Каталина казалась задумчивой. Ее глаза – ореховые озера стоячей воды – стали тусклее, рот приоткрылся, словно она собиралась заговорить, но передумала. Вместо этого она вздохнула, задержала дыхание, повернула голову и закашлялась.
– Каталина?
– Время принимать лекарства, – сказала Флоренс, заходя в комнату со стеклянной баночкой и ложкой в руках.
Каталина послушно выпила лекарство, а потом Флоренс помогла ей забраться в кровать и натянула одеяло до подбородка.
– Пойдемте, – сказала она Ноэми. – Ей нужно отдыхать. Можете поговорить завтра.
Каталина закрыла глаза.
Флоренс провела Ноэми обратно в ее комнату, на ходу описав дом – кухня в том направлении, библиотека в другом, – и сказала, что ее позовут на ужин ровно в семь.

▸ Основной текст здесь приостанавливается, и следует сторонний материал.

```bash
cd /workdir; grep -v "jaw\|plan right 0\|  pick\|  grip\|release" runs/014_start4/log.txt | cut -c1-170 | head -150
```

Ноэми распаковала чемоданы, повесила одежду в шкаф и пошла в ванную, чтобы освежиться. Там стояли древняя ванна на ножках и видавший виды шкафчик. На потолке проступали следы плесени. Плитка вокруг ванны во многих местах потрескалась, но на трехногой табуретке лежали чистые полотенца, а на крюке висел халат, выглядевший чистым.
Ноэми проверила выключатель на стене, но лампа в ванной не работала. В спальне она также не могла найти ни одного светильника с лампочкой, хотя в комнате были розетки. Видимо, Флоренс не шутила насчет того, что нужно полагаться на свечи и масляные лампы.